BECK, U. (2016). The metamorphosis of the world: How climate change is transforming our concept of the world. Cambridge, Polity Press.

DEL FRESNO GARCÍA, M. y MANFREDI SÁNCHEZ, J. L. (2018). Politics, hackers and partisan networking. Misinformation, national utility and free election in the Catalan independence movement. El Profesional de la Información, 27(6), p. 1226.

FUKUYAMA, F., RICHMAN, B. y GOEL, A. (2021). How to save democracy from technology. Ending big tech’s information monopoly. Foreign Affairs. Recuperado de https://www.foreignaffairs.com/articles/united-states/2020-11-24/fukuyama-how-save-democracy-technology?utm_medium=newsletters&utm_source=twofa&utm_campaign=Defense%20In%20Depth&utm_content=20201127&utm_term=FA%20This%20Week%20-%20112017

HILL, K. A. y J. HUGHES. (1998). Cyberpolitics: Citizen activism in the age of the Internet. Lanham, MD: Rowman & Littlefield Publishers Inc.
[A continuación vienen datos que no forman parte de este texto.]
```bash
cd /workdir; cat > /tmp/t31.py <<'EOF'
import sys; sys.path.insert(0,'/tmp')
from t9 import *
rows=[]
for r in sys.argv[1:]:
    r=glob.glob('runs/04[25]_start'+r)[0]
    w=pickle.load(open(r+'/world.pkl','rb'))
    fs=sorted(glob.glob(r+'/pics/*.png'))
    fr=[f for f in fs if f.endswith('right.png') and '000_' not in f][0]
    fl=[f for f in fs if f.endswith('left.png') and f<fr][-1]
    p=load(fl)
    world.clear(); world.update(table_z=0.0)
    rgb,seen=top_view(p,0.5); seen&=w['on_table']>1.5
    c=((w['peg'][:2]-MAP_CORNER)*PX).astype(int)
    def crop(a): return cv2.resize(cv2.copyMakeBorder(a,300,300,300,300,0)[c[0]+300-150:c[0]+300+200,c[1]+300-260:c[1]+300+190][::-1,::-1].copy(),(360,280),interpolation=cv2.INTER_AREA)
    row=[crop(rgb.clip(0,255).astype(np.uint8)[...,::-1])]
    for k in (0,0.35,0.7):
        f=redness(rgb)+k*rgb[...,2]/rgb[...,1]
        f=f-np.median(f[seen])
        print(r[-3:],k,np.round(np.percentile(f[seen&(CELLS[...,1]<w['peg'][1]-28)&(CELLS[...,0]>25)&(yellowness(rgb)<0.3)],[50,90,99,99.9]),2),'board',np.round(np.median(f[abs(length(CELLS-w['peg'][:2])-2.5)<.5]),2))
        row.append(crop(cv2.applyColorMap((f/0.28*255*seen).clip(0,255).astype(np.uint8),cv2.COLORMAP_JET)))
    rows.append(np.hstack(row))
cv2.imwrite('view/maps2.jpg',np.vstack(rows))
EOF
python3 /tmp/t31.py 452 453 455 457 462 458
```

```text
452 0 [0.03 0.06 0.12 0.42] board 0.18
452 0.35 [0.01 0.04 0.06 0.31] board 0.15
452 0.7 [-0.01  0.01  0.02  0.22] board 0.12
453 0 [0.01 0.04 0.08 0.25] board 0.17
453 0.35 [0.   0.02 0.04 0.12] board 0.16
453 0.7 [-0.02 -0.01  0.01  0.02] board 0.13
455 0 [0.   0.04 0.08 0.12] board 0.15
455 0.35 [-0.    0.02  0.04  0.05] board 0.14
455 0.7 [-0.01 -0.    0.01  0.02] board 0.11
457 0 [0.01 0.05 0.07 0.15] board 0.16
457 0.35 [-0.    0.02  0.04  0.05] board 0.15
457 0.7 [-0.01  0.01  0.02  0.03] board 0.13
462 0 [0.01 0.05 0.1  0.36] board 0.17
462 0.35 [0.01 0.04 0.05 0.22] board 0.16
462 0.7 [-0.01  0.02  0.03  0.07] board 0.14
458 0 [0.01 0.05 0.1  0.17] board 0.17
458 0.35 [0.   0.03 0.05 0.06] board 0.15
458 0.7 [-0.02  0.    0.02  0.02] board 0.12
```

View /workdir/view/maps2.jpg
JONES, M. O. (2003). Social media, surveillance and social control in the Bahrein Uprising. Westminster Papers in Communication and Culture. University of Westminster Press. Recuperado de https://ore.exeter.ac.uk/repository/handle/10871/23995

MACKINNON, R. (2002). Consent of the networked: the worldwide struggle for Internet freedom. Nueva York: Basic Books (Kindle).

RUEDA, M. I. (25 de enero de 2021). Quién puede resolver qué se puede publicar y qué no en redes sociales. El Tiempo, 1.4.

SARTORI, G. (1988). Homo videns. La sociedad teledirigida. Madrid: Taurus.